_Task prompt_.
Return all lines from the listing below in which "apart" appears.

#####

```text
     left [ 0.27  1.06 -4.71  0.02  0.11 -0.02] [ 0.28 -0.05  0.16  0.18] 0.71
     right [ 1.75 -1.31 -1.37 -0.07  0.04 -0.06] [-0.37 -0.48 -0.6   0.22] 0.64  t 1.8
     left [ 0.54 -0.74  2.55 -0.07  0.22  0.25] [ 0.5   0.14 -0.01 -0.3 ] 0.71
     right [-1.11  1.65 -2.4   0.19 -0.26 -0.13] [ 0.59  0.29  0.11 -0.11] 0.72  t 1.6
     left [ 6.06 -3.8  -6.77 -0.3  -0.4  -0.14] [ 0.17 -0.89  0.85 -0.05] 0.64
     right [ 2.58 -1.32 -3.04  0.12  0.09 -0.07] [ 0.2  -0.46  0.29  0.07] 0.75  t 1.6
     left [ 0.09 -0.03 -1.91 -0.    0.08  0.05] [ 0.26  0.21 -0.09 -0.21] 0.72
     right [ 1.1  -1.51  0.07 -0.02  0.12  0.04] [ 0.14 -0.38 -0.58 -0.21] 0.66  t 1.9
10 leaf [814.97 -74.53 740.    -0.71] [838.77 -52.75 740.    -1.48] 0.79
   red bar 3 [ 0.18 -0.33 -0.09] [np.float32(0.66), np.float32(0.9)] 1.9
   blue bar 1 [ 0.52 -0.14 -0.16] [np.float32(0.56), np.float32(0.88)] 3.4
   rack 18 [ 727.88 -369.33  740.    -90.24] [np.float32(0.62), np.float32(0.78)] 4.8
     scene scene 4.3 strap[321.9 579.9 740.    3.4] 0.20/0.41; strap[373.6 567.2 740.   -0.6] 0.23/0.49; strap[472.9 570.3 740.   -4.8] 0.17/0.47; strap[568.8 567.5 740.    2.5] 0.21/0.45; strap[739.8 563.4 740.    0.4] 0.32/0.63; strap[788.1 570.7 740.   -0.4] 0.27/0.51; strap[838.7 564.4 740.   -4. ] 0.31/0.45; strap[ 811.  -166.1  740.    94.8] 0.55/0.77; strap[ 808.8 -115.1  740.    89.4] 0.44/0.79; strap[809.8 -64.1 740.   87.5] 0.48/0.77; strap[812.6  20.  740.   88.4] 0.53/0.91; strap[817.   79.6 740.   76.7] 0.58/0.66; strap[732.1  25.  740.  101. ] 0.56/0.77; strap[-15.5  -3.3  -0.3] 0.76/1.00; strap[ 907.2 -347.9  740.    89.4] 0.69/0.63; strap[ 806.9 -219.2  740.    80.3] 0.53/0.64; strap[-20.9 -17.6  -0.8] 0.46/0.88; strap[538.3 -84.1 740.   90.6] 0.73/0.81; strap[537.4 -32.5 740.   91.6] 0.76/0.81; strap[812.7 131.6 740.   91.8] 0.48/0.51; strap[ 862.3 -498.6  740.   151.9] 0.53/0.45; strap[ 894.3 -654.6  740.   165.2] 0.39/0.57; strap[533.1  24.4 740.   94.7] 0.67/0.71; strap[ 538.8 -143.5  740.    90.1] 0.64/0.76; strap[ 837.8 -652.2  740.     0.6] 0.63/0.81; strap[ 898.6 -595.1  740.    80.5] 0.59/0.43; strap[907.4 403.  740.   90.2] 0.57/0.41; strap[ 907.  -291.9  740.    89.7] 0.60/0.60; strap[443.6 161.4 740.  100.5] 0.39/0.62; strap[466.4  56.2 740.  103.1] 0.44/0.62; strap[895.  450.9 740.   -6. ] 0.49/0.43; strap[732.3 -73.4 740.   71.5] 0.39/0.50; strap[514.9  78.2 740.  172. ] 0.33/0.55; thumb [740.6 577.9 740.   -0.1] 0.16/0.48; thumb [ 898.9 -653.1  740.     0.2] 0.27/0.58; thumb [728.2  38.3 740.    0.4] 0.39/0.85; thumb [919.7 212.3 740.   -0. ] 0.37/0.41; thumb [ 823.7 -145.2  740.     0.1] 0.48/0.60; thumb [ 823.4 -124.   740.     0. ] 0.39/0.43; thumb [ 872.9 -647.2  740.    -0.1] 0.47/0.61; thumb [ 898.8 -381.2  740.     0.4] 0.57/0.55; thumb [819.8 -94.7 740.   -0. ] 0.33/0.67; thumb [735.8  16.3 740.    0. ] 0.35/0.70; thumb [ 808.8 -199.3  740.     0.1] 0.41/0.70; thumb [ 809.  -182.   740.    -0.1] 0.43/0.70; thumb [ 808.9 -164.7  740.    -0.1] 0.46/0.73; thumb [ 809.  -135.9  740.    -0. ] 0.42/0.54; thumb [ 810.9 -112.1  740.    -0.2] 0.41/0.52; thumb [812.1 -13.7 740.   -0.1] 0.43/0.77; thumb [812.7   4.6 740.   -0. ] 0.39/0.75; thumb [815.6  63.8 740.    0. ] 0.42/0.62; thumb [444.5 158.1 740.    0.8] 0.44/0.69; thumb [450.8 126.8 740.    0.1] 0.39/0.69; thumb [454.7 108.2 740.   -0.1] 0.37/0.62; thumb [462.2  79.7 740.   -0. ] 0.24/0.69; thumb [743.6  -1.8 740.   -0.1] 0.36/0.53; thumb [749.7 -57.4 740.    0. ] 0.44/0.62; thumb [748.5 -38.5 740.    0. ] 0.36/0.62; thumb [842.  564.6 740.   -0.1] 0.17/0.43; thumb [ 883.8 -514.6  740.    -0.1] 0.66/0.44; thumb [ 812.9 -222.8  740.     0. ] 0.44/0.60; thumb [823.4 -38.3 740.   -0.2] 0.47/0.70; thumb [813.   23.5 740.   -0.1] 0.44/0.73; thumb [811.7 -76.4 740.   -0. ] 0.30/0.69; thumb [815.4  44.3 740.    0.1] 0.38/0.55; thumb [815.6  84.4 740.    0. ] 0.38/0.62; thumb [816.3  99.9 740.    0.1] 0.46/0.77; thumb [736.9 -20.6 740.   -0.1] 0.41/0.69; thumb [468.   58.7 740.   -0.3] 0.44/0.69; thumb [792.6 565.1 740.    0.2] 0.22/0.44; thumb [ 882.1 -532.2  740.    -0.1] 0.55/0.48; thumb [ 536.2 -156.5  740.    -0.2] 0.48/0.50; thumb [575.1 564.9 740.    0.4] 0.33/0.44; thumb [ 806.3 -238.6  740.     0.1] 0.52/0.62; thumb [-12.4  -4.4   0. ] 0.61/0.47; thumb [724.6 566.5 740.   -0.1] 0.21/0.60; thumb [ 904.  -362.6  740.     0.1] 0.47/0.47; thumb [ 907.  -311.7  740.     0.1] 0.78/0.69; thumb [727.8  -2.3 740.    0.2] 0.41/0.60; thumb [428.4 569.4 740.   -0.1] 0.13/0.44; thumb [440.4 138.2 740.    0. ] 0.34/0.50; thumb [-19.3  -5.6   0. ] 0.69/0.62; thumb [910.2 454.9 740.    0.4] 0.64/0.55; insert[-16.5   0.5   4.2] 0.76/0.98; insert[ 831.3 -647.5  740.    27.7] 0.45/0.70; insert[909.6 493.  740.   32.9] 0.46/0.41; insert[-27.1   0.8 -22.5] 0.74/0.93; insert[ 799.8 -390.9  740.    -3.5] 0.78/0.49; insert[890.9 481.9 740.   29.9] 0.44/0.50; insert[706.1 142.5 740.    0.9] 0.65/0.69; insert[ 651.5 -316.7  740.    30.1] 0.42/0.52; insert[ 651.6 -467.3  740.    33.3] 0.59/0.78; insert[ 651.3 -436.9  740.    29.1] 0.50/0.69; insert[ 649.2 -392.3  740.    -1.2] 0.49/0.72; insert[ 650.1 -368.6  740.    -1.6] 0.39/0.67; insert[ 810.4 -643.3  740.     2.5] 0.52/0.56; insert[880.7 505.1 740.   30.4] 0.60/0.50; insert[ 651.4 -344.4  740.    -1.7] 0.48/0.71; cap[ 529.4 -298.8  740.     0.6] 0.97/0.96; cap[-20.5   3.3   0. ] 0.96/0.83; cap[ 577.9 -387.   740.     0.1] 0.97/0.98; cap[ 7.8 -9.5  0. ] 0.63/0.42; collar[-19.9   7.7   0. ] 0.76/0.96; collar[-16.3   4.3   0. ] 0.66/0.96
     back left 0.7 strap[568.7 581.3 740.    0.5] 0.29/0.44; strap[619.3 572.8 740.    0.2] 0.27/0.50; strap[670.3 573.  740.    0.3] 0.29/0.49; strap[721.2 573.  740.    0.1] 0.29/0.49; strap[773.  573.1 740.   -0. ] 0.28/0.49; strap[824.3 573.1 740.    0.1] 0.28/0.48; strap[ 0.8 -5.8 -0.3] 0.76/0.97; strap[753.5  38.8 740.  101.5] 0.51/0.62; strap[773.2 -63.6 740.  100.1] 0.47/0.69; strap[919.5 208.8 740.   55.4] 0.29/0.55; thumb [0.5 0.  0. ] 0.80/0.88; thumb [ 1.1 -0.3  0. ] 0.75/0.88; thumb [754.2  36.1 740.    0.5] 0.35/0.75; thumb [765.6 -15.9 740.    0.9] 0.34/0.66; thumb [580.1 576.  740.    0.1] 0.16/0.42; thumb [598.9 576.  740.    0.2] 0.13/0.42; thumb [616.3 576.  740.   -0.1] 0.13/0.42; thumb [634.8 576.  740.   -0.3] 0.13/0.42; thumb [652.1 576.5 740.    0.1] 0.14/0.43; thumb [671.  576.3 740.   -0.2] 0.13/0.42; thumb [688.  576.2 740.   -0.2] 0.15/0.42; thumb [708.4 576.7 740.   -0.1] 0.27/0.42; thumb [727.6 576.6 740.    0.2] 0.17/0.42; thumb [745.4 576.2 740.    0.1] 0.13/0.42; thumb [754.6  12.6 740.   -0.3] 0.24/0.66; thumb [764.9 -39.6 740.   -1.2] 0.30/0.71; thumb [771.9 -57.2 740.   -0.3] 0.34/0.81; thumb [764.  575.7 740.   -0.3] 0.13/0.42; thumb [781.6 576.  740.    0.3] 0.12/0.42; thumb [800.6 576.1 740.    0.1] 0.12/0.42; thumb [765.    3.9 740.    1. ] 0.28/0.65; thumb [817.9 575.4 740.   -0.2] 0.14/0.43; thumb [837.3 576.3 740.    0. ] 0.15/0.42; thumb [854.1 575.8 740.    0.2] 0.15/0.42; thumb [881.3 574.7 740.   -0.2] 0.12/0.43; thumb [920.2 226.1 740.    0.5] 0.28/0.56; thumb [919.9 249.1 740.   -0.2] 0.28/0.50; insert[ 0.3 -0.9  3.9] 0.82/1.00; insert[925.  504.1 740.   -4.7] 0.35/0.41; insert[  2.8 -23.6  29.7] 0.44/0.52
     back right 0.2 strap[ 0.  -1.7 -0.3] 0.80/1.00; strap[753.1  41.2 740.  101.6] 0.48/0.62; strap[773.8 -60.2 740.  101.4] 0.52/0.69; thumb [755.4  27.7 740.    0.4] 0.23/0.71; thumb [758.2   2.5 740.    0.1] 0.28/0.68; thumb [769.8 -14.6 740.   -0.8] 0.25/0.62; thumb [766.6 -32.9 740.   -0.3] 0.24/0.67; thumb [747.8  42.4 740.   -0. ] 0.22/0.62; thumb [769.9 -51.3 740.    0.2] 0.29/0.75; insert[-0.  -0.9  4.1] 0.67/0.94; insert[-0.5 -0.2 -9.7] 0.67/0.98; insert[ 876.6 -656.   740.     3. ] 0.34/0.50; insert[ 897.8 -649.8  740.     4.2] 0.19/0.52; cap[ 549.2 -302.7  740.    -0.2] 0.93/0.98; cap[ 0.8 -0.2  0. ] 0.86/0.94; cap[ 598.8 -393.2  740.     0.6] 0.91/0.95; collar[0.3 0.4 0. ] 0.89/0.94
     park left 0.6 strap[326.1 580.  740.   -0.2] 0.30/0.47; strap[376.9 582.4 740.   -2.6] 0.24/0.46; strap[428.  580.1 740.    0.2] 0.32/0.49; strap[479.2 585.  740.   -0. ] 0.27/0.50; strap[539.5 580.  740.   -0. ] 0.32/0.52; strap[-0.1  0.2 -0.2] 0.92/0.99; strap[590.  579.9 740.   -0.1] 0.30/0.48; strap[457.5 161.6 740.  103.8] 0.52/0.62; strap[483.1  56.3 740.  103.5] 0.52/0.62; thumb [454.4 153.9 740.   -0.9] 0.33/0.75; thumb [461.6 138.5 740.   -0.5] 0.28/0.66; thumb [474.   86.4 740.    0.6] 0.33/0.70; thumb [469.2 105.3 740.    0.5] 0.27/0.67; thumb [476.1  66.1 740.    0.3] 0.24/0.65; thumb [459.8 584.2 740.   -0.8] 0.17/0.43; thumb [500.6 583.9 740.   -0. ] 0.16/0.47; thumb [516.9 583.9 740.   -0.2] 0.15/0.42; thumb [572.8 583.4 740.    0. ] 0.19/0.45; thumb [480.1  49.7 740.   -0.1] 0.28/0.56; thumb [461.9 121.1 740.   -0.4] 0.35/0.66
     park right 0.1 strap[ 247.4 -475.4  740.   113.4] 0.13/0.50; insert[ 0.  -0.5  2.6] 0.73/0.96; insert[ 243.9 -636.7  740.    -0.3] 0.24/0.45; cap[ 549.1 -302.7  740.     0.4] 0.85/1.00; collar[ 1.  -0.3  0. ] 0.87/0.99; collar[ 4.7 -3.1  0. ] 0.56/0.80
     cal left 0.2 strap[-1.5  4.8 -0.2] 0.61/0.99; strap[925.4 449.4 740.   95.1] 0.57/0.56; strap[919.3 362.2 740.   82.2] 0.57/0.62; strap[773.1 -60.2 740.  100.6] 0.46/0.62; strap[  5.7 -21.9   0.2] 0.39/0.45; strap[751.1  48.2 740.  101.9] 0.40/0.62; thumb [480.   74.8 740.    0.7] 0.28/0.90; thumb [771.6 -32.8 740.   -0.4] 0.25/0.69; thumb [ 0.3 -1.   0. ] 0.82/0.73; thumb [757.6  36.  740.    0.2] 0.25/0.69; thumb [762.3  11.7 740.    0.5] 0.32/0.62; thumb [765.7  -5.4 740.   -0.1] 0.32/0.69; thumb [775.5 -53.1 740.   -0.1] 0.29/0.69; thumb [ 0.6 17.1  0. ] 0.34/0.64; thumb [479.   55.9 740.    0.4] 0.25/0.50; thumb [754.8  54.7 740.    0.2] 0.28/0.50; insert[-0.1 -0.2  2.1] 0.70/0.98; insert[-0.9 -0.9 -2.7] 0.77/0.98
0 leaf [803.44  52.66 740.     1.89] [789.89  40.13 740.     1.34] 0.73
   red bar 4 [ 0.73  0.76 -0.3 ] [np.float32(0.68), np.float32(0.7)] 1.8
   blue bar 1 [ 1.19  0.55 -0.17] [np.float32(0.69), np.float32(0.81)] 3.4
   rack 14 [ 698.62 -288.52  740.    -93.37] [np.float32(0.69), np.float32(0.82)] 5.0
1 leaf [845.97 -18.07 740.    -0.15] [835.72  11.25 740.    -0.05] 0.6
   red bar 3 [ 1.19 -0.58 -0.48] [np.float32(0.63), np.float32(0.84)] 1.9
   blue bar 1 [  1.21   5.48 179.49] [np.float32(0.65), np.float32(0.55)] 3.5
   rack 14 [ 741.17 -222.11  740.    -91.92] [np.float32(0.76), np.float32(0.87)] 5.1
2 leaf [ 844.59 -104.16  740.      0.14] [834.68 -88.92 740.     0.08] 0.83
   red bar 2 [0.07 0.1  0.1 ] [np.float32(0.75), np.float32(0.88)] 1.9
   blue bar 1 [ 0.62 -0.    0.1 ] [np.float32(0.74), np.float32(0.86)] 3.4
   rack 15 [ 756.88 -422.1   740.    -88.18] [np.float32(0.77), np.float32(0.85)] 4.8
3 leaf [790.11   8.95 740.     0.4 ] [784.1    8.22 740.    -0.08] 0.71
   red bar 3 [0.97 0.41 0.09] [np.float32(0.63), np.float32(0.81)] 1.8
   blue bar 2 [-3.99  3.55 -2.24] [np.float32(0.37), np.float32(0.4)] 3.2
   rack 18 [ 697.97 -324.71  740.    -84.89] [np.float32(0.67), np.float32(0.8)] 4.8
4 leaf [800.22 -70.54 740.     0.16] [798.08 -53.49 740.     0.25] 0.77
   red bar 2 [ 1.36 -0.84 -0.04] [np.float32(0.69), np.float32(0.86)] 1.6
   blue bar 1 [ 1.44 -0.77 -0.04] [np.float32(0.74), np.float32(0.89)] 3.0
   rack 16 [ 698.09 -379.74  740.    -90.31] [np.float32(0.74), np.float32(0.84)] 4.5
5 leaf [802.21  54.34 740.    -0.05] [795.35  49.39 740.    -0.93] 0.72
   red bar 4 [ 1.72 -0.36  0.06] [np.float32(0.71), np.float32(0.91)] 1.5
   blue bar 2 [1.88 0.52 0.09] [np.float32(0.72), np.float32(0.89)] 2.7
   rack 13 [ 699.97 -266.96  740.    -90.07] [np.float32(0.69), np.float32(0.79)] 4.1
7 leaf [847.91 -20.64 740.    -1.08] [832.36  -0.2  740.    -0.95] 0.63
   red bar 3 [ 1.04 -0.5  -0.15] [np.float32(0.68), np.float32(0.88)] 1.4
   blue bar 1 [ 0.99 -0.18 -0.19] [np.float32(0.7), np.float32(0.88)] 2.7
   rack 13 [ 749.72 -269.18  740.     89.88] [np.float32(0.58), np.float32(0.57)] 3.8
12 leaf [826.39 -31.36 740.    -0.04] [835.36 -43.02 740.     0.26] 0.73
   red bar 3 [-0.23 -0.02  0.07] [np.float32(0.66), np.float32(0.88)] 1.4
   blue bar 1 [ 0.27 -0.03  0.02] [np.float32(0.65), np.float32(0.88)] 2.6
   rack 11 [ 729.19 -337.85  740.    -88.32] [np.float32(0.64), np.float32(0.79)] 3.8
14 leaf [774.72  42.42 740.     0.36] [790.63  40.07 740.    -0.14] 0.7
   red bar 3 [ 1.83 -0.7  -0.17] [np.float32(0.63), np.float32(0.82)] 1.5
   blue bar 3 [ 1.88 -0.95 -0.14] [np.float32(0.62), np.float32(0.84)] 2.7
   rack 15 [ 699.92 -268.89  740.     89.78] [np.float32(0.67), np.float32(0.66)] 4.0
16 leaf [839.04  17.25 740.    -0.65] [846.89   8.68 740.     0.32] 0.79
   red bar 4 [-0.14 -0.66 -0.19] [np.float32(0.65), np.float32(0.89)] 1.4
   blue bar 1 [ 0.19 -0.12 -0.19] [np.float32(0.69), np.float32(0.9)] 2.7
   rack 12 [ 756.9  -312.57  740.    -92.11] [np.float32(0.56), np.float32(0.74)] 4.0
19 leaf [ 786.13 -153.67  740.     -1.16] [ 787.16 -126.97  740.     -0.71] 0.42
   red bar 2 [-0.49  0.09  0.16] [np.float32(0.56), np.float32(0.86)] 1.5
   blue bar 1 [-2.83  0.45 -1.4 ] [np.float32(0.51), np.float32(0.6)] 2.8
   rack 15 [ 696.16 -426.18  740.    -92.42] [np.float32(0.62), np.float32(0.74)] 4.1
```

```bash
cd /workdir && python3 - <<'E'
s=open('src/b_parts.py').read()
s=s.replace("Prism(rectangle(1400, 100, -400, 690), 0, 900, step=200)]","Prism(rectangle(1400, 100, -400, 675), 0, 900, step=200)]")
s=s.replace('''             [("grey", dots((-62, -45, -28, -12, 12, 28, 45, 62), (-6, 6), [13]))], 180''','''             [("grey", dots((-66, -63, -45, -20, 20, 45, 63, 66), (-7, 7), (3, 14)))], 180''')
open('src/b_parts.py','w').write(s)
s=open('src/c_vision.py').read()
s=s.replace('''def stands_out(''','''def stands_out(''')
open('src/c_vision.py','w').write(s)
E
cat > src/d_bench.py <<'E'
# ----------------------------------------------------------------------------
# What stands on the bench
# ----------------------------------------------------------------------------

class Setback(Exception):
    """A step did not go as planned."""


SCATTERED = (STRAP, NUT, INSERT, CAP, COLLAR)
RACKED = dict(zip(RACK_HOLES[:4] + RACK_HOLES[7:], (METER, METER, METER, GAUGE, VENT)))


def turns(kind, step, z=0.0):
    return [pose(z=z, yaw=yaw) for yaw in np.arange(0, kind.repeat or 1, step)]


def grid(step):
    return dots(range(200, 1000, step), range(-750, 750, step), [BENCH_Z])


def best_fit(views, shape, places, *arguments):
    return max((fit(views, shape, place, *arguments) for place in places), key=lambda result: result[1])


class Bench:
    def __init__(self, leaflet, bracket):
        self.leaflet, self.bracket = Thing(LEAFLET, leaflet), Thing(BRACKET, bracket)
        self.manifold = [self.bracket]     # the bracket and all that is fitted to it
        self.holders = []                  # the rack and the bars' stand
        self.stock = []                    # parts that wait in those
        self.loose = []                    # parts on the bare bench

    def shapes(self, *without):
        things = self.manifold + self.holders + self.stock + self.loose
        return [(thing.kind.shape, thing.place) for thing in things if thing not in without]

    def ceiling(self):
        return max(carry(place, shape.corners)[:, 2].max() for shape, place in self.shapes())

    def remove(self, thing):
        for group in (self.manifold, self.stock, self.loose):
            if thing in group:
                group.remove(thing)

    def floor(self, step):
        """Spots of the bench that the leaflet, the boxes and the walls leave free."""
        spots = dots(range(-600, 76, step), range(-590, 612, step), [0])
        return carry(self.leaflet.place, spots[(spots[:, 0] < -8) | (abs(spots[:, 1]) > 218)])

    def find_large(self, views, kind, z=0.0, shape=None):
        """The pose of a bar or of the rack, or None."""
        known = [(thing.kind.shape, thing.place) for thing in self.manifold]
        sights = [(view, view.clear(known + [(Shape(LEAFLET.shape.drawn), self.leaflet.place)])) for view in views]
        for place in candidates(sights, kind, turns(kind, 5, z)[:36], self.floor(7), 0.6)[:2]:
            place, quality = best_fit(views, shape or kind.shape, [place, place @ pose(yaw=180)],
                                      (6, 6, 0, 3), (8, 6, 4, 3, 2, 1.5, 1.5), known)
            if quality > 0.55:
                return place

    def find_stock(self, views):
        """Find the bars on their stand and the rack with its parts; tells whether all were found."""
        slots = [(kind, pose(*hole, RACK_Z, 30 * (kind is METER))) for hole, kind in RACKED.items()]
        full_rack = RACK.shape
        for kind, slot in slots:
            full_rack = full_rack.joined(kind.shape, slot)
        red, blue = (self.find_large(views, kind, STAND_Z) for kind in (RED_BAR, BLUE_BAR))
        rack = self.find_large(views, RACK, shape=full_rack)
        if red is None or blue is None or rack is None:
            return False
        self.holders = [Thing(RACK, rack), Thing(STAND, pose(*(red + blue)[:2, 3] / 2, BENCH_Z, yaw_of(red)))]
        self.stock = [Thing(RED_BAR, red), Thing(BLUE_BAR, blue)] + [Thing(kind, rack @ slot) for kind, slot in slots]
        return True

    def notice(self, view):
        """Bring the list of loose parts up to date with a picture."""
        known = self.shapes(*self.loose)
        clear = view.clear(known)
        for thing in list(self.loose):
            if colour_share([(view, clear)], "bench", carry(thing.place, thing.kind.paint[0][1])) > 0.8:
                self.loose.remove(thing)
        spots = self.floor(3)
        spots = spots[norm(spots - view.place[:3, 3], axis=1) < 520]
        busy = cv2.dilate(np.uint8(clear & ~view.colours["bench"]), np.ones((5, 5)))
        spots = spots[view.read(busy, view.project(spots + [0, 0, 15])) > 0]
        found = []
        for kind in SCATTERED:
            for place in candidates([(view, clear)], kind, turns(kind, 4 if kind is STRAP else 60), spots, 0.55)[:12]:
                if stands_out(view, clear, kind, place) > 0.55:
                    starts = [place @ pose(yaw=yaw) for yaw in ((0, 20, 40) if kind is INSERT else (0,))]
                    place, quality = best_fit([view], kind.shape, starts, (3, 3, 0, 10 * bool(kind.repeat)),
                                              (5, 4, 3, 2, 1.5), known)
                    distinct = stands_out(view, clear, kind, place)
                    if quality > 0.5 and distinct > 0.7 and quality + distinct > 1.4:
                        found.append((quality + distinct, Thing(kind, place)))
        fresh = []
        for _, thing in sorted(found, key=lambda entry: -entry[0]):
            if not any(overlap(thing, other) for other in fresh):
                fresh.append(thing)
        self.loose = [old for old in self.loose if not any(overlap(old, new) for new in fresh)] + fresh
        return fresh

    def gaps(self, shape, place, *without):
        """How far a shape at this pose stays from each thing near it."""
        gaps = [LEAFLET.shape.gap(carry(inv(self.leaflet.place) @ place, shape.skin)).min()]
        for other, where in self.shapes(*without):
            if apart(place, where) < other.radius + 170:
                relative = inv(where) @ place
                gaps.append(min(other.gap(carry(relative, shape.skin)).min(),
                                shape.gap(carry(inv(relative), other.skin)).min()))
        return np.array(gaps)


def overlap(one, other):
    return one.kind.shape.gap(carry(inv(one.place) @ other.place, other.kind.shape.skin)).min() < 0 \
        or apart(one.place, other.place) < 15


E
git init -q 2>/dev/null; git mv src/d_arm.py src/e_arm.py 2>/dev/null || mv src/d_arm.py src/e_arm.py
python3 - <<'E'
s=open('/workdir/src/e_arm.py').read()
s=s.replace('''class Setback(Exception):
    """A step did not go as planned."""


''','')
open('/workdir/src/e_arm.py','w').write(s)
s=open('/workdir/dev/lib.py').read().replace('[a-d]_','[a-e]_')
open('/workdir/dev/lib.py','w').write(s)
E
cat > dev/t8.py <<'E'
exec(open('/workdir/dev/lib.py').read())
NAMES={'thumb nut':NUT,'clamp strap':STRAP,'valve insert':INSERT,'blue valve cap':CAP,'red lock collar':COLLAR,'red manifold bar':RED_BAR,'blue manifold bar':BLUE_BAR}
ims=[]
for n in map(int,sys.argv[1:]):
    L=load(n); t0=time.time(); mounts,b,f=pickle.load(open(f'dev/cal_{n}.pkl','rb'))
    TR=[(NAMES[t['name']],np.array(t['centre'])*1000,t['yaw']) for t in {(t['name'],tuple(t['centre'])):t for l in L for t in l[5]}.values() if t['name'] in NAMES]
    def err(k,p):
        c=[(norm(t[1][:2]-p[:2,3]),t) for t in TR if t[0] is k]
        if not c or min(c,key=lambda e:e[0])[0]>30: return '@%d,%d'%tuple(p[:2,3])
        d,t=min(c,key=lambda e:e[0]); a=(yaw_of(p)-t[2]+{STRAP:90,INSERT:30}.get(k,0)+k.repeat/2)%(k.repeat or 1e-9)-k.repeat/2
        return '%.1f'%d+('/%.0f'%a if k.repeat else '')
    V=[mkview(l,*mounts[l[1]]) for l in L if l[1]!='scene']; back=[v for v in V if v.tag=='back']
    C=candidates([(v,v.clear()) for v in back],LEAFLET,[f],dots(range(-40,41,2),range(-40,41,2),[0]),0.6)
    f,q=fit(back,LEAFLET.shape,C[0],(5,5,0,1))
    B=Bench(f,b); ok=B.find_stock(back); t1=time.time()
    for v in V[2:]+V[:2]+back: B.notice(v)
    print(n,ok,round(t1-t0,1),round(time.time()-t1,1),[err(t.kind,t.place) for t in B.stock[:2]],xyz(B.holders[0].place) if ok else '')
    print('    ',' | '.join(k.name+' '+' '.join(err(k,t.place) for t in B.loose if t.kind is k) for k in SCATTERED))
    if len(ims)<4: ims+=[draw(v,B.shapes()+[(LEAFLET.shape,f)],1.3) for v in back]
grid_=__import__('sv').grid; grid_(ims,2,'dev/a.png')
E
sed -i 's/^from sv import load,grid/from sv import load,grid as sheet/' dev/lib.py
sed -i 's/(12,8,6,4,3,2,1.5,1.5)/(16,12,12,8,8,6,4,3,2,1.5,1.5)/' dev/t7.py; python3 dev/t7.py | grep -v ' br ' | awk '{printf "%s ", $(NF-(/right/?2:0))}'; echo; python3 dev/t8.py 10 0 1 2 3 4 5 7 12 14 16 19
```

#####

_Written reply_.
            if apart(place, where) < other.radius + 170:
        or apart(one.place, other.place) < 15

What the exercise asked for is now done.